Porque achei que “uma hora” meu trabalho seria reconhecido e eu deixaria de acumular funções e jornais. Porque negligenciei sinais do meu corpo por mais de 4 anos. Porque tratei todas as patologias físicas de forma separada e mesmo tendo entrevistado 3 pessoas que tiveram a síndrome de Burnout, não reconheci em mim os sintomas. Porque achei que “um dia” eles iriam levar a sério a quantidade de exames, laudos e conclusões médicas de que o estresse gerado pelo acúmulo de trabalho na madrugada e o excesso de tarefas num curto espaço de tempo estava me adoecendo. Porque não tive coragem de pedir demissão quando ouvi de uma especialista do sono que: “mulheres que trabalham no turno da noite têm 20% mais chances de desenvolver câncer, pessoas que trabalham a noite saem na frente para desenvolver mais de 80 doenças do que quem trabalha de dia, e que dessas doenças, 5 são graves.” Das 5 mais graves, eu já estava tratando 3 havia, pelo menos, 2 anos.
Resumindo: quando as rédeas da sua vida ficam nas mãos de outras pessoas os resultados podem ser bem insatisfatórios.
A boa notícia é que o Burnout é um freio. Não é o fim. É a oportunidade que você ganha para recomeçar, realinhar o trajeto e seguir com sentido.
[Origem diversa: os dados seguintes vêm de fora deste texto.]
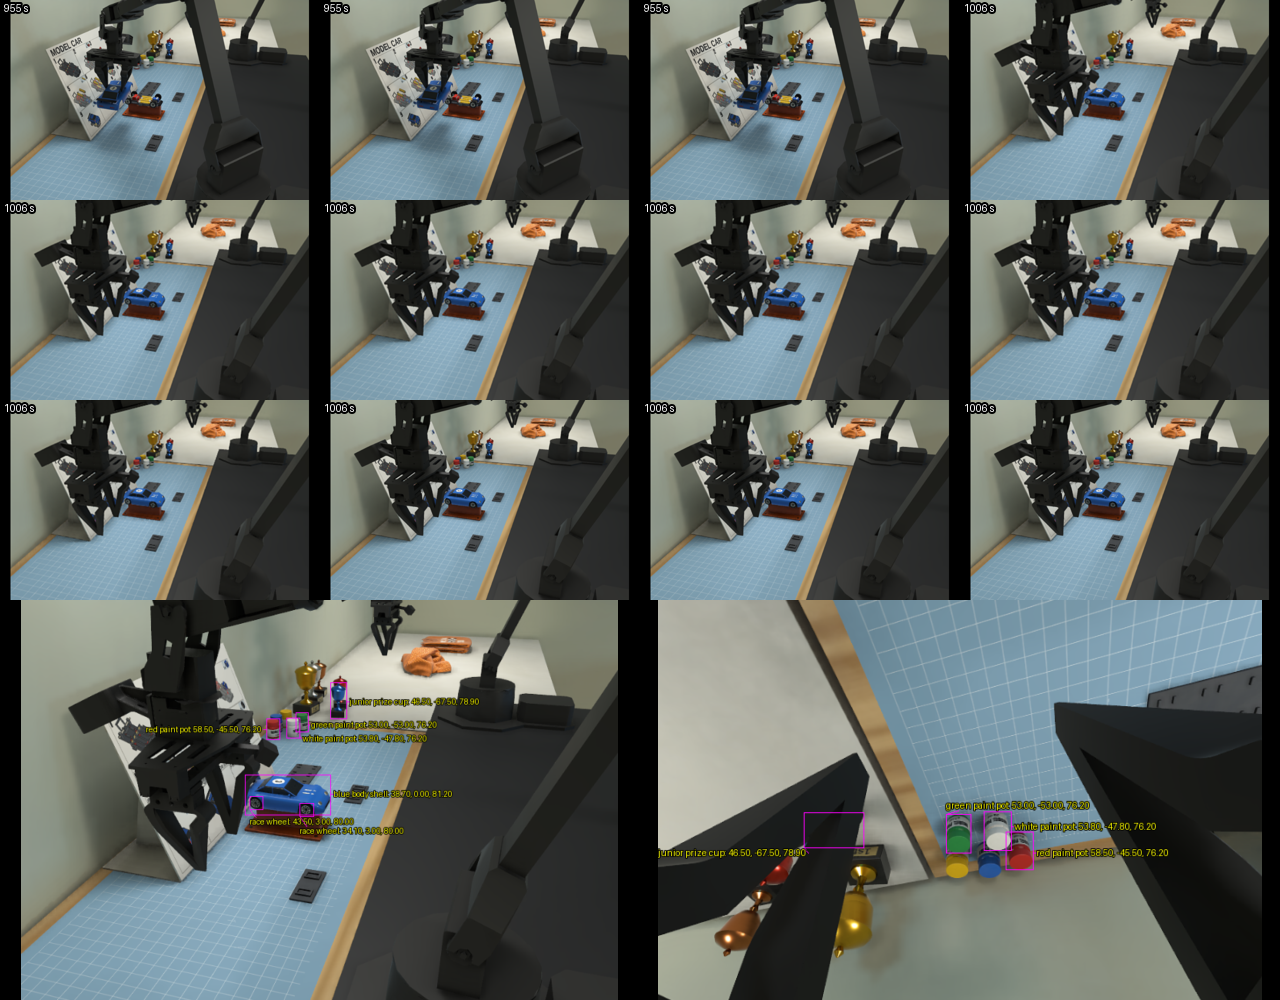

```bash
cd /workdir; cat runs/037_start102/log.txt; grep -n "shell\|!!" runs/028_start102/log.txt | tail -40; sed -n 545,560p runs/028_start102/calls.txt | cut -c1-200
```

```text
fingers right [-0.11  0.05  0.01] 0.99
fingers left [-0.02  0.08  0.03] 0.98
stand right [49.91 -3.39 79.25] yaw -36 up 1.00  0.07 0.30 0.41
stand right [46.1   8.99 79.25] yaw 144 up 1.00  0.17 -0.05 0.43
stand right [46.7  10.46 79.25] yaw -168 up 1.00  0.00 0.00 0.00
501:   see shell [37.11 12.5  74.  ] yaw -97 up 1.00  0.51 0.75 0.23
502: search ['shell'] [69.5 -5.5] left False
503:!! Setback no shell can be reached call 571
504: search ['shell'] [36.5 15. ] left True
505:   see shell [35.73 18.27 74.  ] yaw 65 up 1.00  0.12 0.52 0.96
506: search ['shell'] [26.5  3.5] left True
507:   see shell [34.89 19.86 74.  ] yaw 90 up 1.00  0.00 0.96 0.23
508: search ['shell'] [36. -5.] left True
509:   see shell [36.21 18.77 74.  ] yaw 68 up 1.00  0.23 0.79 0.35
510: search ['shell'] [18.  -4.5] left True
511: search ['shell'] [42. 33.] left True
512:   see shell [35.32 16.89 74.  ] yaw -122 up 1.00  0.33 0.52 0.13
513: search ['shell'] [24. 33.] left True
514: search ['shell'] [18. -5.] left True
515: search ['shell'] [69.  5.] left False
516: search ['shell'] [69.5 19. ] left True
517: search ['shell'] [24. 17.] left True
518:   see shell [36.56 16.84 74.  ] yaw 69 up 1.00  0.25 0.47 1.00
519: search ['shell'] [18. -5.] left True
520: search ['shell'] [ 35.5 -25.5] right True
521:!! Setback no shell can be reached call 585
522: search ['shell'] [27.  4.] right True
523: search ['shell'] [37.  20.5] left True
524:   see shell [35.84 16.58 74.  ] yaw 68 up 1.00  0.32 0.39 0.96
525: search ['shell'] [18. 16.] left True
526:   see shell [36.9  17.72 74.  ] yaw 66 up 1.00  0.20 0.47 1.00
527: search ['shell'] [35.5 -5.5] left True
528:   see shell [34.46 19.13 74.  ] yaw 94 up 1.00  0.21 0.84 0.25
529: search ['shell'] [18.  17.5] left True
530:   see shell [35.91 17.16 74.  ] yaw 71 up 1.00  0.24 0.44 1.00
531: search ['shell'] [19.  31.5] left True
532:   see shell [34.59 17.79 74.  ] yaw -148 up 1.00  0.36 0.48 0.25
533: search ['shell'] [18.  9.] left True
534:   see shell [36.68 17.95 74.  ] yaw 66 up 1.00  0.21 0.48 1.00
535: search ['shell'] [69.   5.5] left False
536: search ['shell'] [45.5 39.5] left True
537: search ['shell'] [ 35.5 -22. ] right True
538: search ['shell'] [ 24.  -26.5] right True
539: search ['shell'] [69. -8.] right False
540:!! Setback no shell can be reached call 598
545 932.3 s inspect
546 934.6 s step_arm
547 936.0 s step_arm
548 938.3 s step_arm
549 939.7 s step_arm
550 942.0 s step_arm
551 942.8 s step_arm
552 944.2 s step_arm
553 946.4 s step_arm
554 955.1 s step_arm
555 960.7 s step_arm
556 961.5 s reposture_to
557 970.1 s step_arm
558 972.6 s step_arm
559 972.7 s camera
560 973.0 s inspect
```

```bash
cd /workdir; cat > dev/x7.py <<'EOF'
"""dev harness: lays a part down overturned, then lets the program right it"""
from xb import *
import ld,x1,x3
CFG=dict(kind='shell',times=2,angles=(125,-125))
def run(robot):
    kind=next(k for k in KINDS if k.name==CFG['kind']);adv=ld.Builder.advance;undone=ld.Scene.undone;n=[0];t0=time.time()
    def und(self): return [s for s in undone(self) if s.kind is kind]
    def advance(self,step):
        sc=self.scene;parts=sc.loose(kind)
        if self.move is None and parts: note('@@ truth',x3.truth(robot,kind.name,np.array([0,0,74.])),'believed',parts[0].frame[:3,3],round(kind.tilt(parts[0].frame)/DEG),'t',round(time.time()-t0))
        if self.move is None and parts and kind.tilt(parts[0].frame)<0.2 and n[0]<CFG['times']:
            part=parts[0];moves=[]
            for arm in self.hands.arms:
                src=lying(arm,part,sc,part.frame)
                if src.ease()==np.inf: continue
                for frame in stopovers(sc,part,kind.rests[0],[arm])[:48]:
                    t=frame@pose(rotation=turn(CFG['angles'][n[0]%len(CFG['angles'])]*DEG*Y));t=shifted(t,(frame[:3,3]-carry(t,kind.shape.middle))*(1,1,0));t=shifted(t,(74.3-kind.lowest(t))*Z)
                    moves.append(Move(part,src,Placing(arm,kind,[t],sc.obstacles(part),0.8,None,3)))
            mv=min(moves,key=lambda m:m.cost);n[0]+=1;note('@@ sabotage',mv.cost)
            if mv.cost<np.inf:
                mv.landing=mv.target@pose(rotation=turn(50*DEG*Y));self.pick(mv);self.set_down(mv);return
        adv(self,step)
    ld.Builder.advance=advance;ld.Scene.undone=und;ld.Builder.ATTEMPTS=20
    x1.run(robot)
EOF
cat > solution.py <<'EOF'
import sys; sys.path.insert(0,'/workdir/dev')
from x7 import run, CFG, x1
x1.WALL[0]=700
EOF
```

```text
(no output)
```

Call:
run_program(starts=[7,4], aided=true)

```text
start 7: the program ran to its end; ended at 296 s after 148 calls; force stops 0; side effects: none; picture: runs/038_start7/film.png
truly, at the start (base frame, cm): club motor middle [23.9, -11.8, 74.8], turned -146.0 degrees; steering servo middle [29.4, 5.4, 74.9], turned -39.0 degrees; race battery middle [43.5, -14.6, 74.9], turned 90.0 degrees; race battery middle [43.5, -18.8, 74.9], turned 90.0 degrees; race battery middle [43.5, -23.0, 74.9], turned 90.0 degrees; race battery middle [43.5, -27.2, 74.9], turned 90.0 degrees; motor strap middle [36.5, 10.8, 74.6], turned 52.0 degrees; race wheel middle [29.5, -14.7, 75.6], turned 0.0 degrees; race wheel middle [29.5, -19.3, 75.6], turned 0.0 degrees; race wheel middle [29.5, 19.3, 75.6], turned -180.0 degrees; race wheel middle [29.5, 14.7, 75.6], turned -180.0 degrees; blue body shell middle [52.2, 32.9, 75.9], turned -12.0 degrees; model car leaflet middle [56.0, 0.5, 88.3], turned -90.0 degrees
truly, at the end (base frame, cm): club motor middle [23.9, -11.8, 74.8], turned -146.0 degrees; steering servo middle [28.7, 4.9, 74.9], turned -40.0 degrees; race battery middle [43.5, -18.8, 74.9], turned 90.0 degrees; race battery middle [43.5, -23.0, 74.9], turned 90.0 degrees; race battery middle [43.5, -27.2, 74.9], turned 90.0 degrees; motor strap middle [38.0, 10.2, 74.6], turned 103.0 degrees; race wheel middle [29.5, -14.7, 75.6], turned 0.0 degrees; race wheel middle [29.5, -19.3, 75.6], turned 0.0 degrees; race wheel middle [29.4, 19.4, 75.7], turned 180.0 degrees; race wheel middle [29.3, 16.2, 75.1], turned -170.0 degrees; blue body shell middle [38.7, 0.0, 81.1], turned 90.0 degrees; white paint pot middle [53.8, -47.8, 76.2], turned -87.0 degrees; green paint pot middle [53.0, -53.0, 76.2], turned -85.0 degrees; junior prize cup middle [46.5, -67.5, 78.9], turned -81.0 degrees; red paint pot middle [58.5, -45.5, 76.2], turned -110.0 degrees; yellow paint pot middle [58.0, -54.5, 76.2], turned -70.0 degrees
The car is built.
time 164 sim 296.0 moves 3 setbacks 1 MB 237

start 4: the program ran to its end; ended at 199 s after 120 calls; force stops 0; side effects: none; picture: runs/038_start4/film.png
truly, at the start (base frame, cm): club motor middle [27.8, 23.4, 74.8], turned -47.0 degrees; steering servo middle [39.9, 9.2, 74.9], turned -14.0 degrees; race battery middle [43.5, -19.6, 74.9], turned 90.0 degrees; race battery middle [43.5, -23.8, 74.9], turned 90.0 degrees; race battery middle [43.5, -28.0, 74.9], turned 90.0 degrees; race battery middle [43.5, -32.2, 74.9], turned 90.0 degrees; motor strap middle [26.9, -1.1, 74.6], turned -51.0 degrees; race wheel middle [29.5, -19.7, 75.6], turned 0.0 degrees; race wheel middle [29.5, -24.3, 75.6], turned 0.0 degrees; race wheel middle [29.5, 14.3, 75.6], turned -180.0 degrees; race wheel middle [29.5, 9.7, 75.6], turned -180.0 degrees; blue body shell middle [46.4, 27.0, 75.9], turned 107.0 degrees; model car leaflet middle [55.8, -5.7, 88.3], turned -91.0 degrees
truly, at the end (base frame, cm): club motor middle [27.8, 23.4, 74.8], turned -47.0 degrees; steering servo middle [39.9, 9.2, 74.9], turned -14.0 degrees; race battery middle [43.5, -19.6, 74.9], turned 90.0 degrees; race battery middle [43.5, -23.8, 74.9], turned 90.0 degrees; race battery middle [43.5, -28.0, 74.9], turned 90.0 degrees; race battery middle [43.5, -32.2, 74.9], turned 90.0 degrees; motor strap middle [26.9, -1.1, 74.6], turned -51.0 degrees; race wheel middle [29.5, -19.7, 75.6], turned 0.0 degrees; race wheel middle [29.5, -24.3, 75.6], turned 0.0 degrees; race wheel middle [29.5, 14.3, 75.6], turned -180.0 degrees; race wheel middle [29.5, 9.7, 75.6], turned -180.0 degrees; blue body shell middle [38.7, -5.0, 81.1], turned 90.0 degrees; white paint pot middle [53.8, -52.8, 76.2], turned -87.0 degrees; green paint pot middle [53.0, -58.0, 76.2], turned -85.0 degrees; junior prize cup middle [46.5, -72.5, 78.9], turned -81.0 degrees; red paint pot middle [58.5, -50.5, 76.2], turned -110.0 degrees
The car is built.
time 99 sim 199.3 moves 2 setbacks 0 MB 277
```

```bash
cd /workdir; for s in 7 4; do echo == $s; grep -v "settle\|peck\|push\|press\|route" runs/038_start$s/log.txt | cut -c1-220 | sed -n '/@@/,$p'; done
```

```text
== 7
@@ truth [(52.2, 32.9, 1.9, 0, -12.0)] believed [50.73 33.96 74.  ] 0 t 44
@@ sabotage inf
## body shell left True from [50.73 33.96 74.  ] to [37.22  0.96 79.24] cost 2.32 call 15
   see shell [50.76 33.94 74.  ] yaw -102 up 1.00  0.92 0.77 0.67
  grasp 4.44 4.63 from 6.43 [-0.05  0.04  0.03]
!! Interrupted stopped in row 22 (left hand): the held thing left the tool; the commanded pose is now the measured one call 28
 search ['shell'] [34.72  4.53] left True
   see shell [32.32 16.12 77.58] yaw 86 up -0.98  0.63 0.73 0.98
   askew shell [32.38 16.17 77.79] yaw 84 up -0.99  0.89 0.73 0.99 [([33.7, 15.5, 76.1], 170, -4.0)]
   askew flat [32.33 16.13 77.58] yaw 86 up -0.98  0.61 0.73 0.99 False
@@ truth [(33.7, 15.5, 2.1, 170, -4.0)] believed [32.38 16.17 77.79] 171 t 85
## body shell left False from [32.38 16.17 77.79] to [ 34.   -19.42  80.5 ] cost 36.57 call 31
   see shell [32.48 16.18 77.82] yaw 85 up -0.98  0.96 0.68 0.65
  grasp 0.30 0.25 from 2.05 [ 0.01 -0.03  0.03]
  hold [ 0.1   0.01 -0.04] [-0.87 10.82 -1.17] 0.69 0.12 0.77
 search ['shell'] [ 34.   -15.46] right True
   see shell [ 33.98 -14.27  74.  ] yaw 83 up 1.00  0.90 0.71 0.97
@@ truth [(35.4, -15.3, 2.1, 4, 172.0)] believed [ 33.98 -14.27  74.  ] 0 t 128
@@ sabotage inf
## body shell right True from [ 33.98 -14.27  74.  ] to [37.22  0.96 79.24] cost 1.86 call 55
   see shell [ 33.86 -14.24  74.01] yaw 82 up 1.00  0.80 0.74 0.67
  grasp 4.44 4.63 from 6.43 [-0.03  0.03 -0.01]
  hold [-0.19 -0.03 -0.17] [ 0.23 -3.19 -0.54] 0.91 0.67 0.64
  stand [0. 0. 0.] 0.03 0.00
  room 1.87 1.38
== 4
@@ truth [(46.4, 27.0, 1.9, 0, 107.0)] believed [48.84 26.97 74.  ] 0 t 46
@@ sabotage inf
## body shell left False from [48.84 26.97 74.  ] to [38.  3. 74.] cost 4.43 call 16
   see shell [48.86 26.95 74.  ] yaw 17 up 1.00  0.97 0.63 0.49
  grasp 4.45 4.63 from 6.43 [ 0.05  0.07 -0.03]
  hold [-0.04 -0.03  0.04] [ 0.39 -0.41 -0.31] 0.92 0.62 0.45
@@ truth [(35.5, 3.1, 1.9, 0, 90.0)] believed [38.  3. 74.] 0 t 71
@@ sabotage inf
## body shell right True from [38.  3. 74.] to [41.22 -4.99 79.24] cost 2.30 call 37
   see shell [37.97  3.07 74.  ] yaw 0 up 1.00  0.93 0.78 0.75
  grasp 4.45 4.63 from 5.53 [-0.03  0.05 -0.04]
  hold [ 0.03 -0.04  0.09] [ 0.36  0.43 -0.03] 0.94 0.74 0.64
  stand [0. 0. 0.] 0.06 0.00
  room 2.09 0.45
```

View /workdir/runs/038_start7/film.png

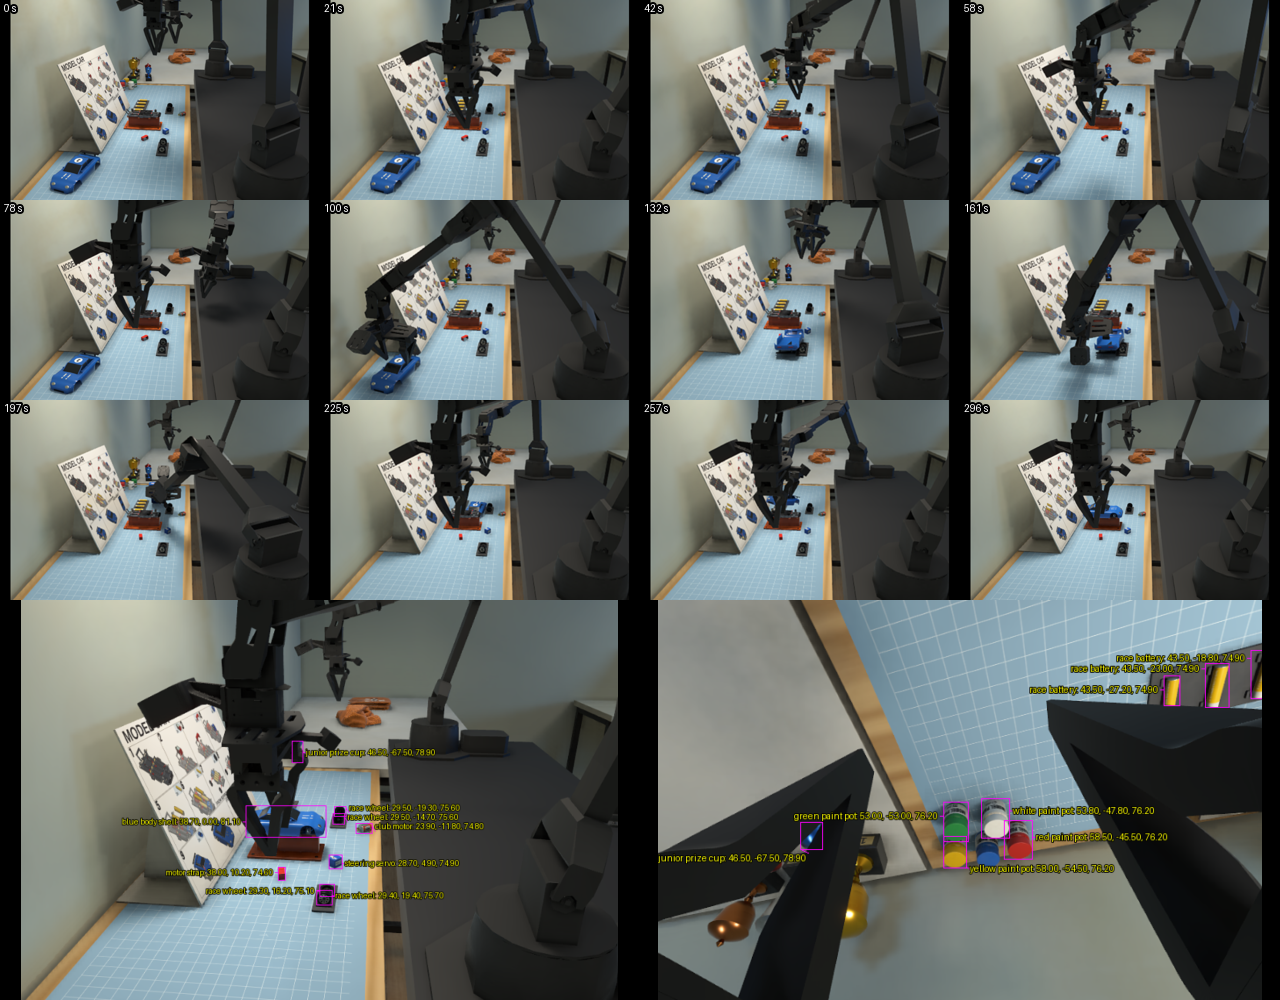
É a chance de descer do trem e pegar outro destino e ser valorizado porque vendemos nossas horas de vida e talento por salário. Essa troca precisa ser saudável, senão não é mais sustentável a médio e longo prazo, porque estamos sobrecarregando o cérebro. Os médicos estão ficando carecas de dizer que saúde mental interfere na saúde financeira, emocional e física.
Vestir a camisa da empresa não é se matar de trabalhar. Não invista sua energia e sua saúde em bater metas que não fazem sentido pra você.
Invista seu tempo em algo que te deixa feliz e valorizado. Algo em que você se sinta respeitado. Essa é a melhor receita para uma vida que vale a pena ser vivida.